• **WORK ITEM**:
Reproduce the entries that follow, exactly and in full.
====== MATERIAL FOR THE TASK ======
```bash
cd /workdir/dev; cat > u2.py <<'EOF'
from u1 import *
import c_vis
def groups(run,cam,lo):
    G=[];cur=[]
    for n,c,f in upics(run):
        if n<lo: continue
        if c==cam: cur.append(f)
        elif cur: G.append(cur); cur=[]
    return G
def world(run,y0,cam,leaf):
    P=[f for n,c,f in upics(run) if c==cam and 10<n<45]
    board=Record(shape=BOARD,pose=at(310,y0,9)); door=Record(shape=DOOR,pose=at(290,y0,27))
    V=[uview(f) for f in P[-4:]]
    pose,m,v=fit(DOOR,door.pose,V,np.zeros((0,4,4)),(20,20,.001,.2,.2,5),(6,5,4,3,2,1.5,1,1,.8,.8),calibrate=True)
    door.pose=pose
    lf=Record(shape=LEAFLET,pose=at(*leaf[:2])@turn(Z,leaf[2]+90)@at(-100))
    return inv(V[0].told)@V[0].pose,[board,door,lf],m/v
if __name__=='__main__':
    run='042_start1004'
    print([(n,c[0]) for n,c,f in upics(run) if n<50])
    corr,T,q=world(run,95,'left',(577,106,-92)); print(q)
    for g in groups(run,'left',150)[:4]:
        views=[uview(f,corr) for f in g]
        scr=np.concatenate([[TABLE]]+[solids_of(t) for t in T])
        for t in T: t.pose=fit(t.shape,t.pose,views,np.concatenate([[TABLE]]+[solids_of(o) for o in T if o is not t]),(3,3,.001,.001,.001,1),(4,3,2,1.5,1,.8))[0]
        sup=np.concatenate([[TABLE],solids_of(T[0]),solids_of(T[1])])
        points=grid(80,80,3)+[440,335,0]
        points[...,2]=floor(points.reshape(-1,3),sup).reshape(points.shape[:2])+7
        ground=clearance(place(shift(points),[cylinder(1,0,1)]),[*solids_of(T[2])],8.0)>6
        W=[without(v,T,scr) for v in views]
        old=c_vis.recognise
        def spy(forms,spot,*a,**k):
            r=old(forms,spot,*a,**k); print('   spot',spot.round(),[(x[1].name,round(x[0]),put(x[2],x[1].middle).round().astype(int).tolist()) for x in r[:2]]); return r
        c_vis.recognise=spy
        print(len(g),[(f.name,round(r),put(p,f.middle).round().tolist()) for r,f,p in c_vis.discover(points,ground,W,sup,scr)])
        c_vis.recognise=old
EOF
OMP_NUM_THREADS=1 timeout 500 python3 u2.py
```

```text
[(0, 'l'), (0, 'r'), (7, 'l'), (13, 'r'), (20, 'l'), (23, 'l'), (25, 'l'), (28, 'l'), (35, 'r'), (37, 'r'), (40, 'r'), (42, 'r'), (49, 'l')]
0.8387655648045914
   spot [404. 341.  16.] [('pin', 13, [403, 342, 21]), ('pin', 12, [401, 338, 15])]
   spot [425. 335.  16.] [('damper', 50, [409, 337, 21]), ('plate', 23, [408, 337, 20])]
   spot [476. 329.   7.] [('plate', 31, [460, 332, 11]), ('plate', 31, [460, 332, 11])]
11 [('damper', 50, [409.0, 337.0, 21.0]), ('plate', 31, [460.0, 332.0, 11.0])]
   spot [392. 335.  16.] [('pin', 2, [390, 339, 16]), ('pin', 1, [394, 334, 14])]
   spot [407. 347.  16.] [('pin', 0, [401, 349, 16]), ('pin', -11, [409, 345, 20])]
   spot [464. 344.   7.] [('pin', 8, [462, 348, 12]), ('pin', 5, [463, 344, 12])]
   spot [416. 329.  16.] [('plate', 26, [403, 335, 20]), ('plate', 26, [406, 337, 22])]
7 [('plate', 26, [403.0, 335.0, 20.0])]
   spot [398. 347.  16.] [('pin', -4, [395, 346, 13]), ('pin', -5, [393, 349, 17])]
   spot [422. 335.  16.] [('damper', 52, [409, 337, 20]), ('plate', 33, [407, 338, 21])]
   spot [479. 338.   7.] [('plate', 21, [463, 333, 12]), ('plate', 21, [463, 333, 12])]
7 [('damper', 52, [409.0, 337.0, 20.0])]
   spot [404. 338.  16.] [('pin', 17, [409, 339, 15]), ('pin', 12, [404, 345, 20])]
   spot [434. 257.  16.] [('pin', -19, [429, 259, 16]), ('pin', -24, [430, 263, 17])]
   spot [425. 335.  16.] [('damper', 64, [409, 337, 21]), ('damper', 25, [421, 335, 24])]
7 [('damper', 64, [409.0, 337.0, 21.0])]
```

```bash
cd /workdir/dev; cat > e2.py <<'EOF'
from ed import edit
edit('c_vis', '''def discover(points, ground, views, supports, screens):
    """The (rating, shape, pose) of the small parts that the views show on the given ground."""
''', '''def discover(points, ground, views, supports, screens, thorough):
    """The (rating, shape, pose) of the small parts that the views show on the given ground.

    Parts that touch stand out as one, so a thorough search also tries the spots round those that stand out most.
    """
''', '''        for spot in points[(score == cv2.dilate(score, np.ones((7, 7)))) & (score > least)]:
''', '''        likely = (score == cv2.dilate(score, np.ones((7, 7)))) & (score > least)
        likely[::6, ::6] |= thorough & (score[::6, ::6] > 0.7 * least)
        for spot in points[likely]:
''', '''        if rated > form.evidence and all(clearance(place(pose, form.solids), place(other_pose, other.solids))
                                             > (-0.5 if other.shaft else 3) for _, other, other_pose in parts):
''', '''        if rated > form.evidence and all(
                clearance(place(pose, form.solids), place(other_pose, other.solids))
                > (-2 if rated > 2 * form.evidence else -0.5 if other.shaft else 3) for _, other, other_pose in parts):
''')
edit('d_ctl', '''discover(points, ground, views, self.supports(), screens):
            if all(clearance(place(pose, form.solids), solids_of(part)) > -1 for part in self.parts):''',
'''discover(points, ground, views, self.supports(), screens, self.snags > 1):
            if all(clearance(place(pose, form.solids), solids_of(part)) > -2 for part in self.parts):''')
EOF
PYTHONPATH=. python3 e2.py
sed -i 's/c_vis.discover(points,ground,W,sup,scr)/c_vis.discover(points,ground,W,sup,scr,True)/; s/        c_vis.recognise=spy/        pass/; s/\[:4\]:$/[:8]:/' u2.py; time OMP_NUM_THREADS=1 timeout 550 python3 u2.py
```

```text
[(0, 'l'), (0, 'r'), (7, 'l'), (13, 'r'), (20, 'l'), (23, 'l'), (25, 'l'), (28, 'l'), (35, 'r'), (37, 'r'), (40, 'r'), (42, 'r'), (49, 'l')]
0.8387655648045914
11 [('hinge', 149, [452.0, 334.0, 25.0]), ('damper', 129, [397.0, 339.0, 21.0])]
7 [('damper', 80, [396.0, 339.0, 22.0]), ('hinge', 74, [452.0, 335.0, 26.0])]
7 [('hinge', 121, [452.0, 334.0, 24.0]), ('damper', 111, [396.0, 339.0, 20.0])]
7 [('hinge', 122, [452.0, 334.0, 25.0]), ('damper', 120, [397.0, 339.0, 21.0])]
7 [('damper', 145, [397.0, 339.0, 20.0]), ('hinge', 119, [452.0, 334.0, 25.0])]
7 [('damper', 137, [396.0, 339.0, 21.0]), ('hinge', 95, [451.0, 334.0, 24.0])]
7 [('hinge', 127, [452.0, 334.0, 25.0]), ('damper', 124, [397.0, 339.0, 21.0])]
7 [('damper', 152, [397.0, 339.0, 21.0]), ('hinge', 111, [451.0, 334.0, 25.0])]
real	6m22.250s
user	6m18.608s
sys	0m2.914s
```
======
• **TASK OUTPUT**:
```bash
cd /workdir/dev; cat > u2.py <<'EOF'
from u1 import *
import c_vis
def groups(run,cam,lo):
    G=[];cur=[]
    for n,c,f in upics(run):
        if n<lo: continue
        if c==cam: cur.append(f)
        elif cur: G.append(cur); cur=[]
    return G
def world(run,y0,cam,leaf):
    P=[f for n,c,f in upics(run) if c==cam and 10<n<45]
    board=Record(shape=BOARD,pose=at(310,y0,9)); door=Record(shape=DOOR,pose=at(290,y0,27))
    V=[uview(f) for f in P[-4:]]
    pose,m,v=fit(DOOR,door.pose,V,np.zeros((0,4,4)),(20,20,.001,.2,.2,5),(6,5,4,3,2,1.5,1,1,.8,.8),calibrate=True)
    door.pose=pose
    lf=Record(shape=LEAFLET,pose=at(*leaf[:2])@turn(Z,leaf[2]+90)@at(-100))
    return inv(V[0].told)@V[0].pose,[board,door,lf],m/v
if __name__=='__main__':
    run='042_start1004'
    print([(n,c[0]) for n,c,f in upics(run) if n<50])
    corr,T,q=world(run,95,'left',(577,106,-92)); print(q)
    for g in groups(run,'left',150)[:4]:
        views=[uview(f,corr) for f in g]
        scr=np.concatenate([[TABLE]]+[solids_of(t) for t in T])
        for t in T: t.pose=fit(t.shape,t.pose,views,np.concatenate([[TABLE]]+[solids_of(o) for o in T if o is not t]),(3,3,.001,.001,.001,1),(4,3,2,1.5,1,.8))[0]
        sup=np.concatenate([[TABLE],solids_of(T[0]),solids_of(T[1])])
        points=grid(80,80,3)+[440,335,0]
        points[...,2]=floor(points.reshape(-1,3),sup).reshape(points.shape[:2])+7
        ground=clearance(place(shift(points),[cylinder(1,0,1)]),[*solids_of(T[2])],8.0)>6
        W=[without(v,T,scr) for v in views]
        old=c_vis.recognise
        def spy(forms,spot,*a,**k):
            r=old(forms,spot,*a,**k); print('   spot',spot.round(),[(x[1].name,round(x[0]),put(x[2],x[1].middle).round().astype(int).tolist()) for x in r[:2]]); return r
        c_vis.recognise=spy
        print(len(g),[(f.name,round(r),put(p,f.middle).round().tolist()) for r,f,p in c_vis.discover(points,ground,W,sup,scr)])
        c_vis.recognise=old
EOF
OMP_NUM_THREADS=1 timeout 500 python3 u2.py
```

```text
[(0, 'l'), (0, 'r'), (7, 'l'), (13, 'r'), (20, 'l'), (23, 'l'), (25, 'l'), (28, 'l'), (35, 'r'), (37, 'r'), (40, 'r'), (42, 'r'), (49, 'l')]
0.8387655648045914
   spot [404. 341.  16.] [('pin', 13, [403, 342, 21]), ('pin', 12, [401, 338, 15])]
   spot [425. 335.  16.] [('damper', 50, [409, 337, 21]), ('plate', 23, [408, 337, 20])]
   spot [476. 329.   7.] [('plate', 31, [460, 332, 11]), ('plate', 31, [460, 332, 11])]
11 [('damper', 50, [409.0, 337.0, 21.0]), ('plate', 31, [460.0, 332.0, 11.0])]
   spot [392. 335.  16.] [('pin', 2, [390, 339, 16]), ('pin', 1, [394, 334, 14])]
   spot [407. 347.  16.] [('pin', 0, [401, 349, 16]), ('pin', -11, [409, 345, 20])]
   spot [464. 344.   7.] [('pin', 8, [462, 348, 12]), ('pin', 5, [463, 344, 12])]
   spot [416. 329.  16.] [('plate', 26, [403, 335, 20]), ('plate', 26, [406, 337, 22])]
7 [('plate', 26, [403.0, 335.0, 20.0])]
   spot [398. 347.  16.] [('pin', -4, [395, 346, 13]), ('pin', -5, [393, 349, 17])]
   spot [422. 335.  16.] [('damper', 52, [409, 337, 20]), ('plate', 33, [407, 338, 21])]
   spot [479. 338.   7.] [('plate', 21, [463, 333, 12]), ('plate', 21, [463, 333, 12])]
7 [('damper', 52, [409.0, 337.0, 20.0])]
   spot [404. 338.  16.] [('pin', 17, [409, 339, 15]), ('pin', 12, [404, 345, 20])]
   spot [434. 257.  16.] [('pin', -19, [429, 259, 16]), ('pin', -24, [430, 263, 17])]
   spot [425. 335.  16.] [('damper', 64, [409, 337, 21]), ('damper', 25, [421, 335, 24])]
7 [('damper', 64, [409.0, 337.0, 21.0])]
```

```bash
cd /workdir/dev; cat > e2.py <<'EOF'
from ed import edit
edit('c_vis', '''def discover(points, ground, views, supports, screens):
    """The (rating, shape, pose) of the small parts that the views show on the given ground."""
''', '''def discover(points, ground, views, supports, screens, thorough):
    """The (rating, shape, pose) of the small parts that the views show on the given ground.

    Parts that touch stand out as one, so a thorough search also tries the spots round those that stand out most.
    """
''', '''        for spot in points[(score == cv2.dilate(score, np.ones((7, 7)))) & (score > least)]:
''', '''        likely = (score == cv2.dilate(score, np.ones((7, 7)))) & (score > least)
        likely[::6, ::6] |= thorough & (score[::6, ::6] > 0.7 * least)
        for spot in points[likely]:
''', '''        if rated > form.evidence and all(clearance(place(pose, form.solids), place(other_pose, other.solids))
                                             > (-0.5 if other.shaft else 3) for _, other, other_pose in parts):
''', '''        if rated > form.evidence and all(
                clearance(place(pose, form.solids), place(other_pose, other.solids))
                > (-2 if rated > 2 * form.evidence else -0.5 if other.shaft else 3) for _, other, other_pose in parts):
''')
edit('d_ctl', '''discover(points, ground, views, self.supports(), screens):
            if all(clearance(place(pose, form.solids), solids_of(part)) > -1 for part in self.parts):''',
'''discover(points, ground, views, self.supports(), screens, self.snags > 1):
            if all(clearance(place(pose, form.solids), solids_of(part)) > -2 for part in self.parts):''')
EOF
PYTHONPATH=. python3 e2.py
sed -i 's/c_vis.discover(points,ground,W,sup,scr)/c_vis.discover(points,ground,W,sup,scr,True)/; s/        c_vis.recognise=spy/        pass/; s/\[:4\]:$/[:8]:/' u2.py; time OMP_NUM_THREADS=1 timeout 550 python3 u2.py
```

```text
[(0, 'l'), (0, 'r'), (7, 'l'), (13, 'r'), (20, 'l'), (23, 'l'), (25, 'l'), (28, 'l'), (35, 'r'), (37, 'r'), (40, 'r'), (42, 'r'), (49, 'l')]
0.8387655648045914
11 [('hinge', 149, [452.0, 334.0, 25.0]), ('damper', 129, [397.0, 339.0, 21.0])]
7 [('damper', 80, [396.0, 339.0, 22.0]), ('hinge', 74, [452.0, 335.0, 26.0])]
7 [('hinge', 121, [452.0, 334.0, 24.0]), ('damper', 111, [396.0, 339.0, 20.0])]
7 [('hinge', 122, [452.0, 334.0, 25.0]), ('damper', 120, [397.0, 339.0, 21.0])]
7 [('damper', 145, [397.0, 339.0, 20.0]), ('hinge', 119, [452.0, 334.0, 25.0])]
7 [('damper', 137, [396.0, 339.0, 21.0]), ('hinge', 95, [451.0, 334.0, 24.0])]
7 [('hinge', 127, [452.0, 334.0, 25.0]), ('damper', 124, [397.0, 339.0, 21.0])]
7 [('damper', 152, [397.0, 339.0, 21.0]), ('hinge', 111, [451.0, 334.0, 25.0])]
real	6m22.250s
user	6m18.608s
sys	0m2.914s
```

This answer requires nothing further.